2012 discharge: EU general budget, European Commission and executive agencies

2013/2195(DEC)

PURPOSE: presentation of the Report of the European Court of Auditors (ECA) on the implementation of the 2012 budget (Commission).

CONTENT: the Court of Auditors published its 36th Annual Report on the implementation of the EU budget for the 2012 financial year. This report has a two-part structure:

  • a first part devoted to the work of the Court relating to the reliability of the accounts and the regularity of the operations,
  • a second part focusing on the audit findings regarding the revenues and expenditures of the EU (in groups of policies) and on the analysis of the expenditure of the other institutions and bodies of the European Union.

The Statement of Assurance (“DAS”) regarding the reliability of the annual accounts of the EU as well as the legality and regularity of the transactions is the central element of this report.

DAS: the main conclusion of the 2012 Statement of Assurance is that all policy groups were affected by a material level of error: the Court considers that the consolidated accounts of the European Union present fairly, in all material respects, the financial position of the Union as at 31 December 2012. It also concluded that:

1)      revenue underlying the accounts for the year ended 31 December 2012 is legal and regular in all material respects;

2)      commitments underlying the accounts for the year ended 31 December 2012 are legal and regular in all material respects;

3)      the supervisory and control systems examined are partially effective in ensuring the legality and regularity of payments underlying the accounts. All policy groups covering operational expenditure are materially affected by error. The Court’s estimate for the most likely error rate for expensed payments underlying the accounts is 4.8%.

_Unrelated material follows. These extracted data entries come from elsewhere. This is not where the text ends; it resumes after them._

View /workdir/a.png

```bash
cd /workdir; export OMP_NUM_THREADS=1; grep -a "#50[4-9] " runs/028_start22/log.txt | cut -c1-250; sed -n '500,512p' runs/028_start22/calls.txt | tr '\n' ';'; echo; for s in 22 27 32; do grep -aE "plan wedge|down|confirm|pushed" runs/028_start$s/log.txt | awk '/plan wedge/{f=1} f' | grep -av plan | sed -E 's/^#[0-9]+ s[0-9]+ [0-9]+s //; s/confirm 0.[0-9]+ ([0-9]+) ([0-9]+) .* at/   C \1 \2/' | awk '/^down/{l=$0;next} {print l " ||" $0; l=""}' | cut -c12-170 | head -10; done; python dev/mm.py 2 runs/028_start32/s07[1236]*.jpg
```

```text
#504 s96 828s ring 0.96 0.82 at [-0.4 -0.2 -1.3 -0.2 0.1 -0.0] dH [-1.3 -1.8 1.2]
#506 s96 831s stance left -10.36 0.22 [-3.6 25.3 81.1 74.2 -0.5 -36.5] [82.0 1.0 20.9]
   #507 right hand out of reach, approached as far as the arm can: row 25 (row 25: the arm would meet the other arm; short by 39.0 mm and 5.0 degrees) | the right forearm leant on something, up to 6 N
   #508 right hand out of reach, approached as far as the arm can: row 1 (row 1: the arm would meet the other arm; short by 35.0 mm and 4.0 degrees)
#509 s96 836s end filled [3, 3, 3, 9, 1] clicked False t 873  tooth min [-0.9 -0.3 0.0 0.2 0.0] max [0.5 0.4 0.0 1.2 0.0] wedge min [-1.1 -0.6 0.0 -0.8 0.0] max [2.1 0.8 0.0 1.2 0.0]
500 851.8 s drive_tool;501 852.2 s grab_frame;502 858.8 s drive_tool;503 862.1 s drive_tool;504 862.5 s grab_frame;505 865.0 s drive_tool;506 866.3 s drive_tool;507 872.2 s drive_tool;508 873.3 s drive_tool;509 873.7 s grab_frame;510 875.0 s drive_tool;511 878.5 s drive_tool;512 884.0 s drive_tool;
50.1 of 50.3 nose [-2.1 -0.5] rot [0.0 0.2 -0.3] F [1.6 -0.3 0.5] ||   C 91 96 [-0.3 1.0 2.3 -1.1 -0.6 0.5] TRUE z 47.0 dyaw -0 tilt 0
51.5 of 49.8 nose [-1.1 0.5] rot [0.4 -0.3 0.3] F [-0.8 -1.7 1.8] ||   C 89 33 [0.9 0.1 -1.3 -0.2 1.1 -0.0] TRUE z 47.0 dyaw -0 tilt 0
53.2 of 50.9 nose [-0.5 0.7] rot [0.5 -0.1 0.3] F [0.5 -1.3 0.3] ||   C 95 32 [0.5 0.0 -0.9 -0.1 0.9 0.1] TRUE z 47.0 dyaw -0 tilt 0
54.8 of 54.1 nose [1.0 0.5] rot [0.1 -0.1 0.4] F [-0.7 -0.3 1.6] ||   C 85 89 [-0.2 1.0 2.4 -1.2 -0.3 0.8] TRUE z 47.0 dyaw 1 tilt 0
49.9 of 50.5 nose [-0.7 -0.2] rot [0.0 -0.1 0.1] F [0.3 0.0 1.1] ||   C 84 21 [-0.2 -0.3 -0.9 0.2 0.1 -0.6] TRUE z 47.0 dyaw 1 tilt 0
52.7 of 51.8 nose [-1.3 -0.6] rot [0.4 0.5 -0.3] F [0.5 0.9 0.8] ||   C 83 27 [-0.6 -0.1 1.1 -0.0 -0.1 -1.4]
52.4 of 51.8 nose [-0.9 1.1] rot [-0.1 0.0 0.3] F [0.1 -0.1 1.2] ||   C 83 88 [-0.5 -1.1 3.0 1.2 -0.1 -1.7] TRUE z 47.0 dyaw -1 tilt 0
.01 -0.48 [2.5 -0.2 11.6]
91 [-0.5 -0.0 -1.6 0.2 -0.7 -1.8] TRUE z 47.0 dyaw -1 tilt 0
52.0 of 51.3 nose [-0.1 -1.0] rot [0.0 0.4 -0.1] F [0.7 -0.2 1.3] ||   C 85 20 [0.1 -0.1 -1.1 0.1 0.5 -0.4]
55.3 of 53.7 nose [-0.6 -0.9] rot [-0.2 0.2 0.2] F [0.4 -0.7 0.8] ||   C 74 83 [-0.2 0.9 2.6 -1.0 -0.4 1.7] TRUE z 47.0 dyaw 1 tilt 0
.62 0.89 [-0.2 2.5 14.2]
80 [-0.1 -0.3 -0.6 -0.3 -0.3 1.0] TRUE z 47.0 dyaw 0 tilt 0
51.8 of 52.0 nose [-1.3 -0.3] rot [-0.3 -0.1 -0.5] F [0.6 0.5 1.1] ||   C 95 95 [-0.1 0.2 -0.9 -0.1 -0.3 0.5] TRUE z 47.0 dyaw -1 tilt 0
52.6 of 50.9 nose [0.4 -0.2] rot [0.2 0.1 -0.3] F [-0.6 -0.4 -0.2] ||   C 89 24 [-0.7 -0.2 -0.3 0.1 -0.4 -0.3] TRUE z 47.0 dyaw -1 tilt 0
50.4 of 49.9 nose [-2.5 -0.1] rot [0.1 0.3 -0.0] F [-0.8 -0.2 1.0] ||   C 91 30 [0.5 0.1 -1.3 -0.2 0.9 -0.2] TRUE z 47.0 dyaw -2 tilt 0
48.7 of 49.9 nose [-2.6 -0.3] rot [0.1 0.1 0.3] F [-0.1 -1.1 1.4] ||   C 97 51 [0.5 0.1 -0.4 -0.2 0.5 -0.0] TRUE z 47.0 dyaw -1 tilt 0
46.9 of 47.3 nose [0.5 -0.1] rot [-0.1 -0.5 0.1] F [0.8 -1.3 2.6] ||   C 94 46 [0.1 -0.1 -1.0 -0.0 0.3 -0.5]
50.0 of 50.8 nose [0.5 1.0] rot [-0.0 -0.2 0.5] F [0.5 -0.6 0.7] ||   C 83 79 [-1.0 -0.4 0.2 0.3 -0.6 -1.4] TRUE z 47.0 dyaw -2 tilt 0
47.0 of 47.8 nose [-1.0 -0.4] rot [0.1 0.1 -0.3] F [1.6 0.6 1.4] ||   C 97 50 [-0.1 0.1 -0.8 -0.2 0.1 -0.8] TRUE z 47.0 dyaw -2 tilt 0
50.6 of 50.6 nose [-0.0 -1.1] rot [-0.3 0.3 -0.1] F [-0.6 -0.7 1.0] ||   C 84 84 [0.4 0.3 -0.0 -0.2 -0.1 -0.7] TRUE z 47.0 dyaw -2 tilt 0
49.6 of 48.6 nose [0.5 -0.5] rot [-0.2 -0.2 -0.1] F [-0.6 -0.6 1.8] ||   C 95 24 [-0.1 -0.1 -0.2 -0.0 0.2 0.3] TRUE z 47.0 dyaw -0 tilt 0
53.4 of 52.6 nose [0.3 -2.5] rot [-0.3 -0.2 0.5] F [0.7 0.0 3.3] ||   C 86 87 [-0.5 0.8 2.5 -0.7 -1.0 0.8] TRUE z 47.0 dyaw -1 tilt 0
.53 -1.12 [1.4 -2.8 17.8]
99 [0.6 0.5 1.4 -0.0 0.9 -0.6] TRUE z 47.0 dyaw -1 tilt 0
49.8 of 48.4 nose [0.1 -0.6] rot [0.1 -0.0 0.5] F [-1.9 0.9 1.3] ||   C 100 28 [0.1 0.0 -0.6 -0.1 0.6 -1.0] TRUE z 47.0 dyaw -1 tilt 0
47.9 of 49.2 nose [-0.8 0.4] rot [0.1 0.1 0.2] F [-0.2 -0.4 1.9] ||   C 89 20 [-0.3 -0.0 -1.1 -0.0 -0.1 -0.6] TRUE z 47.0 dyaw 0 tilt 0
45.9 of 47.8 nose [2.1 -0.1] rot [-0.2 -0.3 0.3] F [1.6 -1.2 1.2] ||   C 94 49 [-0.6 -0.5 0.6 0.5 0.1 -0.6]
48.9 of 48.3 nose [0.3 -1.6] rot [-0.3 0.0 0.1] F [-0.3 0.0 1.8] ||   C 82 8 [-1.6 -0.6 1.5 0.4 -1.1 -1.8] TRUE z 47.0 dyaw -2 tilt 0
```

ECA key messages relating to the DAS: this year’s results again show an increase in overall estimated error rates. The most likely error for payments taken as a whole has increased from 3.9% to 4.8% in 2012. The estimated error rate has increased every year since 2009, after having fallen in the three previous years:

- the most error-prone areas: rural development, environment, fisheries and health remains the most errorprone spending area with an estimated error rate of 7.9%, followed by regional policy, energy and transport with an estimated error rate of 6.8%;

- in general, errors concern payments made to beneficiaries or to ineligible projects or the purchase of goods, services or investments without respecting public procurement rules;

- the substantial gap between appropriations for commitment and payment, coupled with a large amount of underspending at the start of the current programming period, has caused a buildup of the equivalent of 2 years and 3 months’ worth of unused commitments (EUR 217 billion at the end of 2012). This leads to pressure on the budget for payments. To resolve that situation, the Court recommends that it is essential that the Commission plans its payment requirements for the medium and longterm;

- for many areas of the EU budget the legislative framework is complex and there is insufficient focus on performance. The proposals on agriculture and cohesion for the 2014–2020 programming period remain fundamentally inputbased (expenditure oriented) and therefore still focused on compliance with the rules rather than performance.

Other characteristics of the 2012 budget implementation: in 2012, the EU faced a number of financial management challenges in implementing its budget. These including dealing with an increasing level of final payments as the current financial framework draws to a close together with the effects of pressure on national financing. Payments from the EU budget for 2012 totalled EUR 138.6 billion. For around 80 % of the spending – agriculture and cohesion – the task of implementation is shared between the Commission and the EU’s Member States. The Court states that for a significant number of transactions affected by error, the Member States authorities had sufficient information available to have detected and corrected the error. With the rules in force for the current period of expenditure (2007-2013), Member States are strongly encouraged to use more efficiently the financial management systems in force.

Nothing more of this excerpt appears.